If you want to dominate a market start by building a sales machine

I've never been fond of a team that relies on a star player to carry them forward. They may win a few games here or there, if they're lucky they'll make it to a championship but they'll never build a dynasty. The teams that become dynasties do not rely on a key person for performance. Dynasties are machines. They are driven by clear and focused processes, principles, and proven strategies to deliver success consistently and sustainably. People from the outside may think it's luck or try to simplify their success. "It's just because they did X" or "We'll it's really all just because they have Y on the team". The reality is what they've built is a machine that is greater than any one person and is carefully designed to engineer success.

Building a market-dominant, growth-oriented business is just the same. Nearly every business that has achieved this has been structured that way. Not one of them has a sales strategy that consists of "Oh we have this one sales guy who's just phenomenal". There's nothing wrong with good salespeople, but even the best of them are still operating with 24hour days. What happens if they leave tomorrow? Does you're success go with them?

I was on a call the other day with a leadership team talking about changing their approach to marketing and sales. To their credit they realized that just having a good brand and waiting for the phone to ring was not going to drive the growth they're looking for. The challenge was that their initial plan was to split the time of various division managers so they would spend half their time on sales and the other half running their divisions. So I shared with them the following org chart of a theoretical B2B SaaS company for contrast.

Devoting a portion of one person's time for all sales functions was not going to get them very far. In a B2B SaaS environment they actually dedicate not just a single person but entire departments to individuals stages in the sales funnel. Think about that in contrast... which company is better positioned for growth?

Now that's a bit of an extreme example and you might be saying "Well that's not us. We have sales team, we have a marketing department." Sure but that's not enough either. To truly scale a company, to drive an order of magnitude shift in growth, requires a totally new level of sophistication compared to just doing more of the same sales activities.

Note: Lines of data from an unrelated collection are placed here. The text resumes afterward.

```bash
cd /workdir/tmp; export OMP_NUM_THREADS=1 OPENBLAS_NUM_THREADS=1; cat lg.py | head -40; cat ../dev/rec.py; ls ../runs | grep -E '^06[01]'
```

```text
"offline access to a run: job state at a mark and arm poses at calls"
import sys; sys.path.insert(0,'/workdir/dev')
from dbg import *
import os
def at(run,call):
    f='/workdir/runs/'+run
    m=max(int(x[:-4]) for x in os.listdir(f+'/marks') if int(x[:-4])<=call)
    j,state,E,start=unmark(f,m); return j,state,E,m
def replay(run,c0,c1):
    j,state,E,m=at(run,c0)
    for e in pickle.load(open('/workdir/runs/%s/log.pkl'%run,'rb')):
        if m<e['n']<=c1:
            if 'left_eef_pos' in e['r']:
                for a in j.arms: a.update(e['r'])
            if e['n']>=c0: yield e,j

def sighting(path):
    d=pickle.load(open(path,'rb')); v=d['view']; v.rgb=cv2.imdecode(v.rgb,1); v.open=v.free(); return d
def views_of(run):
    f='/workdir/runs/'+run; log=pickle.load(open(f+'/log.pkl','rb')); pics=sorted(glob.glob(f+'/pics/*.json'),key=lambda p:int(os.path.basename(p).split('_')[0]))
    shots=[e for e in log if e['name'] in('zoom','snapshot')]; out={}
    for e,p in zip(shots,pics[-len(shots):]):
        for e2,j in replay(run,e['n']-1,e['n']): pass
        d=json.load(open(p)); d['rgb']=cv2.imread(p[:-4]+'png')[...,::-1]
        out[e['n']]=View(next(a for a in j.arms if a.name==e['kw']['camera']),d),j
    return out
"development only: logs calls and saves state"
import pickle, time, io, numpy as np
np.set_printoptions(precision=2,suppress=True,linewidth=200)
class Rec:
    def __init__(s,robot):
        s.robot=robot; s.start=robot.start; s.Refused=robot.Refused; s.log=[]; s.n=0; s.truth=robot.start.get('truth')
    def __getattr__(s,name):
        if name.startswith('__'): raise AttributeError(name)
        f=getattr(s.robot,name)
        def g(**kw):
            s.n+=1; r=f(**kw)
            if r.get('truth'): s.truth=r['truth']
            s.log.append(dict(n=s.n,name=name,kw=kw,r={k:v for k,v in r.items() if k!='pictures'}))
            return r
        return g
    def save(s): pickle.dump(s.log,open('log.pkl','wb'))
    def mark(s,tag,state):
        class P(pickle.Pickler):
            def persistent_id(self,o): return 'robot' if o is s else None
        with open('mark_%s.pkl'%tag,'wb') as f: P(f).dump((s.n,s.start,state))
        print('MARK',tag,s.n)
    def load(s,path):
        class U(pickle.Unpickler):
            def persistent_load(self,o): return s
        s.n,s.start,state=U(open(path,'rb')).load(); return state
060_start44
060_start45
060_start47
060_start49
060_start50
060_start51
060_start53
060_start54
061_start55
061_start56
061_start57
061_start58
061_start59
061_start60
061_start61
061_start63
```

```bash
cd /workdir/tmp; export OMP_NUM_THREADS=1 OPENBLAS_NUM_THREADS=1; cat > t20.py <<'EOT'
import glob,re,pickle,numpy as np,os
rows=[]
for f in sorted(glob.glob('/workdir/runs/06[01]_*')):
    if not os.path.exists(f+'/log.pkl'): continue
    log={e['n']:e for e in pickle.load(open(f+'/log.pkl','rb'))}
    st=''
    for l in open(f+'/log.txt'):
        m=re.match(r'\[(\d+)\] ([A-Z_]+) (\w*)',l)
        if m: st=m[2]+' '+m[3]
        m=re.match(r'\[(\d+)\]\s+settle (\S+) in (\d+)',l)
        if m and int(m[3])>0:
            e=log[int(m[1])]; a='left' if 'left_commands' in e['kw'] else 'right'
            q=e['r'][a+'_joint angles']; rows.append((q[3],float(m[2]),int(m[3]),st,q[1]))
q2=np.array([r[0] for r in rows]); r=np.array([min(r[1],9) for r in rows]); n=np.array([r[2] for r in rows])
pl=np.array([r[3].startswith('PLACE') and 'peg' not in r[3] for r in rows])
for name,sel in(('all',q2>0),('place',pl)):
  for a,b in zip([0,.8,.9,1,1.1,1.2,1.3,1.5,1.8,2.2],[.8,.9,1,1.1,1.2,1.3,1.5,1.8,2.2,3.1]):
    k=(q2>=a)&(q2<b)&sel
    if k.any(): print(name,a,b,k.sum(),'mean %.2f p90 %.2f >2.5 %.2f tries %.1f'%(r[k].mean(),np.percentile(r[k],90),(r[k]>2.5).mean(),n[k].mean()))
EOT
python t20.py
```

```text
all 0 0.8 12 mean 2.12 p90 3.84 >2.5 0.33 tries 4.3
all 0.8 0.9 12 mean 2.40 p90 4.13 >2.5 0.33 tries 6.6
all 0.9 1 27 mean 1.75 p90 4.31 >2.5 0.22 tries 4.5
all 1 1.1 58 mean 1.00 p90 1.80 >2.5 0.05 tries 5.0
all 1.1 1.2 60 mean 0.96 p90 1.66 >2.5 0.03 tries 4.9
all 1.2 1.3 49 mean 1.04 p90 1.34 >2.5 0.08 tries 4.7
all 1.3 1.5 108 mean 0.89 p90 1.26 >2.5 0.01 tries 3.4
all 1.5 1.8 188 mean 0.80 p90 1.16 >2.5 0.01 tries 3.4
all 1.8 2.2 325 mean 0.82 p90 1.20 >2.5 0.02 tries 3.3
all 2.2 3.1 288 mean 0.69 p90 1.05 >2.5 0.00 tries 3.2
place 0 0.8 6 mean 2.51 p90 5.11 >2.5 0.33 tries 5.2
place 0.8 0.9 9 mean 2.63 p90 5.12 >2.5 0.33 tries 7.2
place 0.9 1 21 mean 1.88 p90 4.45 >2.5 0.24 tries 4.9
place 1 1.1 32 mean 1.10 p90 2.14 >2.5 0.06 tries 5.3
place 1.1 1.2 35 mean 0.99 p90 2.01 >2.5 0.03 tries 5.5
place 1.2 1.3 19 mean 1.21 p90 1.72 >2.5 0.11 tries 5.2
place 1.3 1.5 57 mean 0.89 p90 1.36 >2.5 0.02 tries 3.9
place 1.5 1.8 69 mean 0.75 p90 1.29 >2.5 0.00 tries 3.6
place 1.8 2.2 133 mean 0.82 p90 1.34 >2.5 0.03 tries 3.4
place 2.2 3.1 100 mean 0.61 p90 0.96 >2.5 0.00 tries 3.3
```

A sales machine operates just like any other machine. Machines have a well defined purpose and the most efficient ones have a single purpose. Machines have an engineered process that runs just the same no matter who the operator is. Machines are driven by predictable numbers; so many inputs results in so many outputs. You run the machine for X hours to get Y number of outputs. There's no guesswork, there's not serendipity, there's total control over your outcomes. That is what we strive for in a sales and marketing organization if you want to truly drive growth and market dominance. You can essentially reduce all of the people and activities down to a mathematical model and show how investments in those resources results in revenue increases over predictable time periods.

Navigating the Funding Wars

I think people sometimes forget that the flip side of only 1 out of 100 companies getting funded is that as an investor that means 99% of your job is saying "no". As you might expect, I find that there are a lot of reasons to say "no". Some reasons make the decision super easy like "I'm pretty sure this person is a legitimate con-artist". In other circumstances the decision can be much more difficult but deep down I know it's the right call. One of the hardest for me is when I come across a founding team that's checking all of the right boxes but it then becomes apparent they're heading for a funding war.

“I personally know founders that have sold their companies for $300MM+ but still need to keep a day job because the company was caught in a funding war and they ended up with a nearly worthless position upon exit.”

One of the things we pride ourselves on is that, as early investors, we want to align our incentives with the founder so that if our fund is successful, they're successful too. That basically means that during an exit, the value of each of our pieces of the pie is a really big number. By contrast, a funding war is perhaps the most common way for both of us to get screwed even if the company turns out to be incredibly successful.

A funding war is basically a way of saying whoever raises the most amount of capital the fastest wins the market. Sometimes this is the unavoidable fate of a particular market. This usually happens when you have a widespread market problem, that's easily solved by software, that becomes a very obvious opportunity to people in Silicon Valley including those that don't have direct experience in the industry. The competitive barriers to entry are low, the potential reward is very large, and in the beginning it just looks like an open field to run.

As new entrants begin to join, founders can find themselves in a position where they have quickly built a great product, sales are growing organically 20%+ each month, and then over night the big VC floodgates open and you start to see competitors raise $100MM+ financings. The natural inclination of founders in this position is to fight fire with fire and try to outgun everyone. If you're the company with the biggest war-chest that's great but for everyone else that's a loosing proposition. It's the reason I say "no" in these situations. I can see that the founder is heading down a path where it'll require us to invest a huge amount of money only for both us and the founder to get screwed on returns at the end of the day.

My advice if you find yourself in this situation is to instead find a corner of the market that you can own; where you have a natural competitive advantage over the other guys raising big dollars. If the overall market is big enough then even a small corner could be in the $100MM's. If you can grow in that space capital efficiently, then whenever the big guy emerges from the funding war victorious, they will naturally be inclined to buy you out at a decent return to you to expand their share of the market.